JWST Observations of Cosmic-Ray-excited H2 in Barnard 68: Spatial Variations and Constraints on Cosmic-Ray Attenuation

We present James Webb Space Telescope (JWST) NIRSpec observations of the starless dark cloud Barnard 68 (B68) that reveal the spatially resolved signature of cosmic-ray-excited molecular hydrogen (CRXH2) emissions for the first time. Following up on our initial detection of CRXH2 emissions from B68, we now exploit JWST's sensitivity and spatial multiplexing to map CRXH2 rovibrational lines across 16 sight lines through the cloud. By disentangling the CRXH2 and UV-pumped H2 components, we isolate the para-H2-dominated spectrum attributable to cosmic-ray (CR) excitation.

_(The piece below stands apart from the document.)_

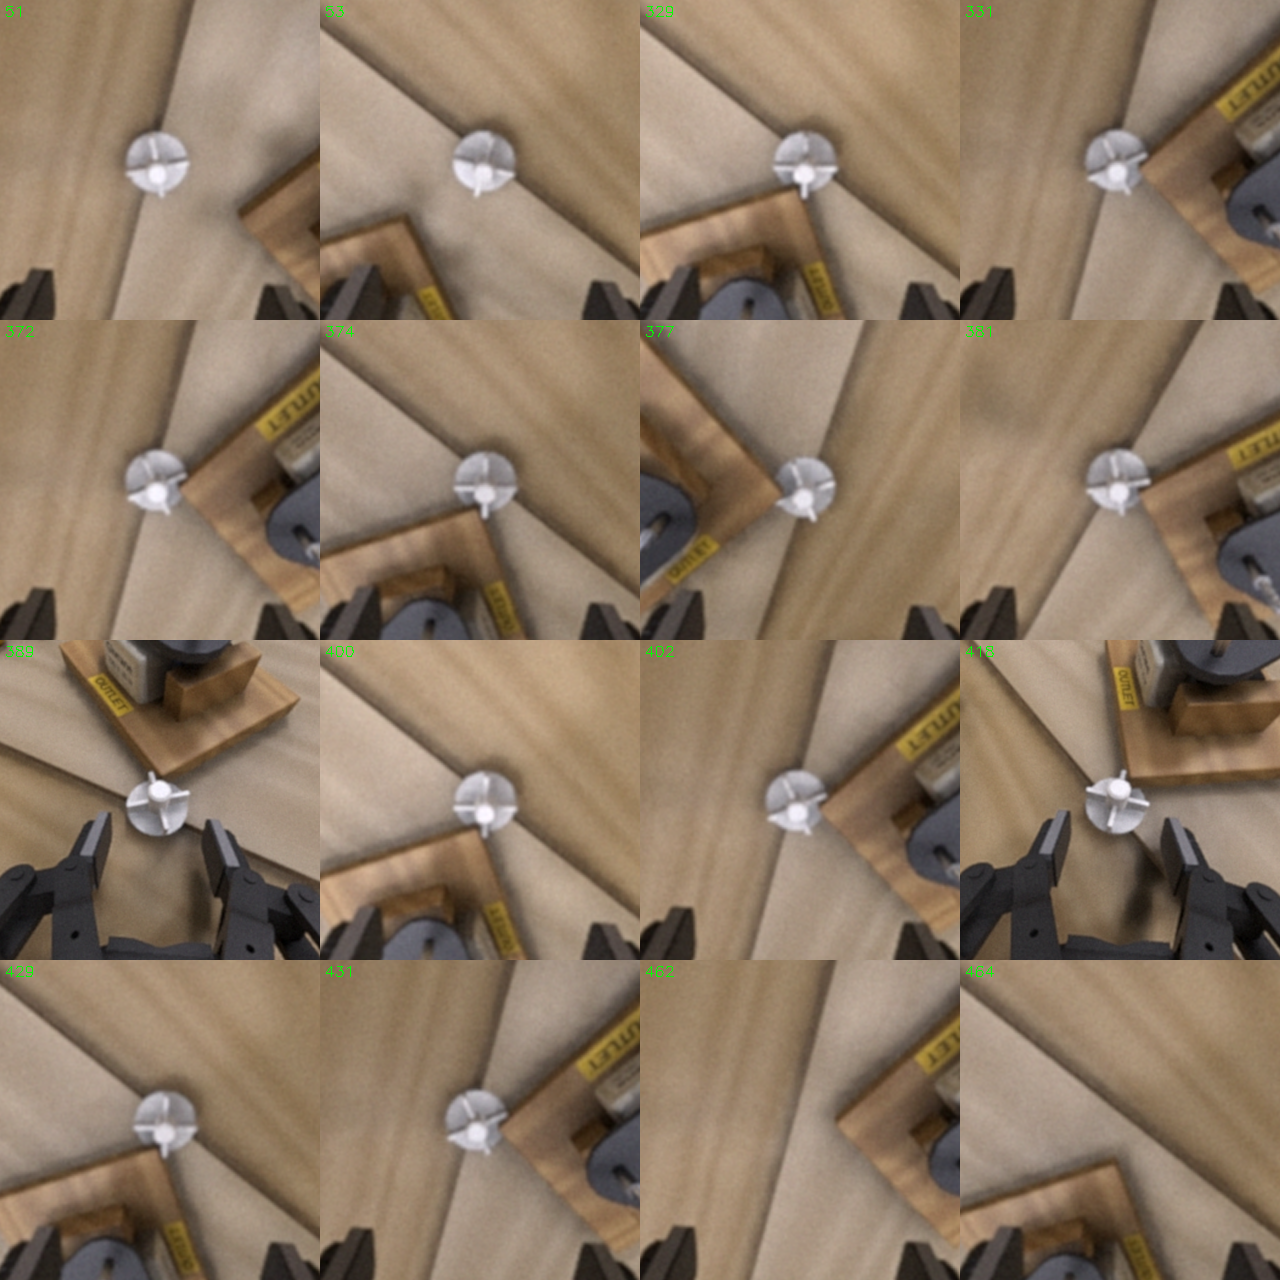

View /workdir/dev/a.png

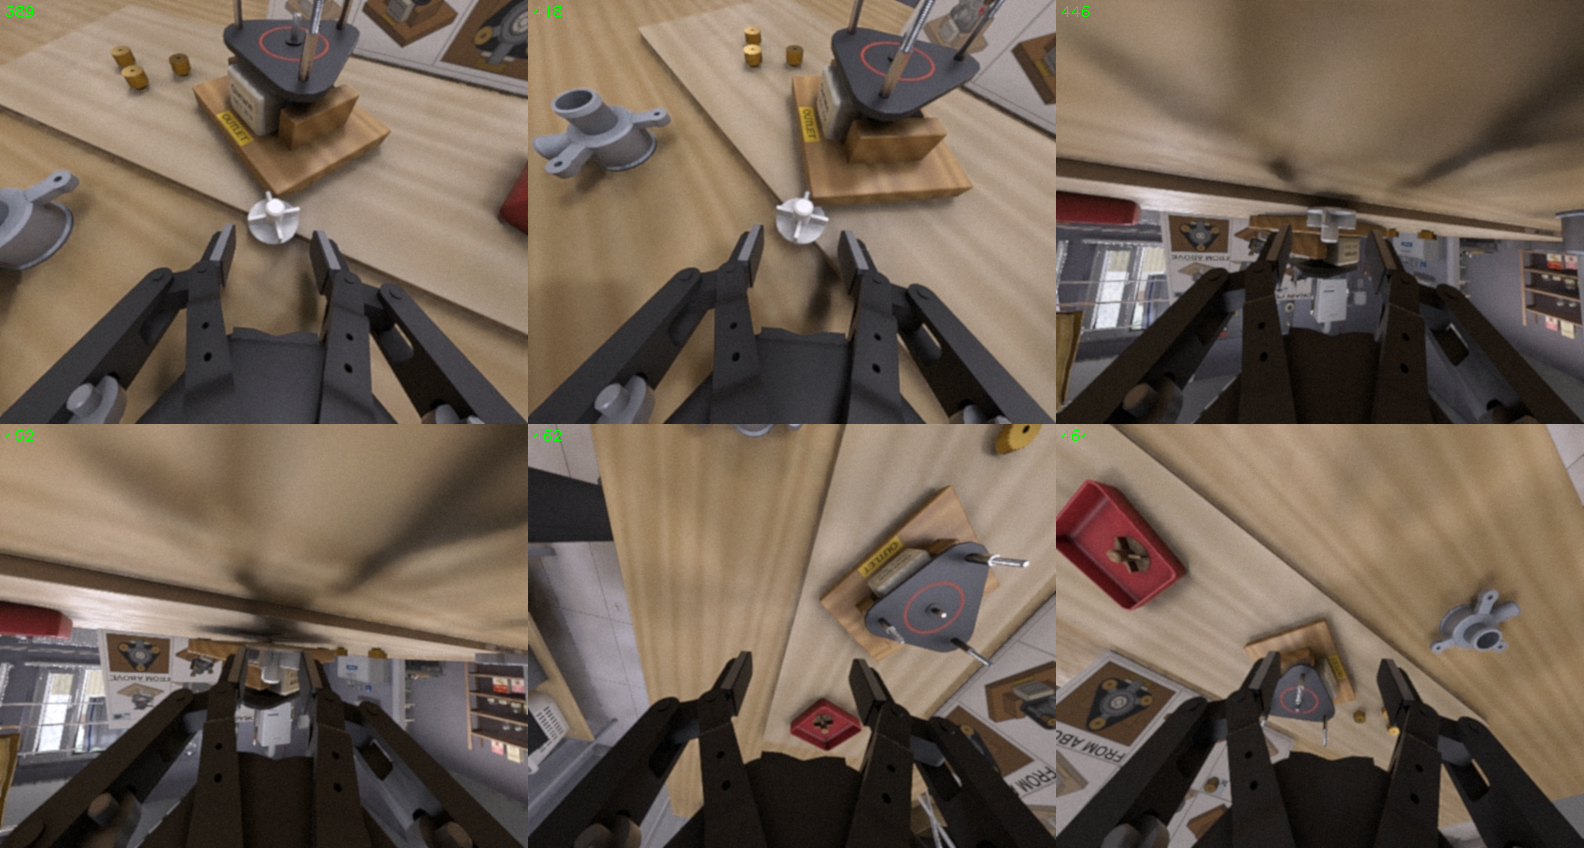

We find that there are significant spatial variations in the ratio of the CRXH2 line intensity to the line-of-sight H2 column density; these cannot be accounted for by dust extinction alone and demonstrate a clear attenuation of the CR flux with increasing shielding column. Modeling B68 as a Bonnor-Ebert sphere, we constrain both the unshielded CR ionization rate, zeta H2 , and how it decreases with shielding column. At a reference depth of N(H2) = 3 x 1021 cm-2, we infer zeta H2 approximate to 1.4x10-16 s-1, a factor of approximate to 3 higher than the average value derived from H 3+ absorption studies. These results provide the most direct probe to date of CR penetration into cold, dense gas, offering new constraints on both the microphysics of CR-H2 interactions and the attenuation of low-energy CRs in molecular clouds. Our findings establish CRXH2 emission as a powerful new diagnostic of the CR environment in interstellar space.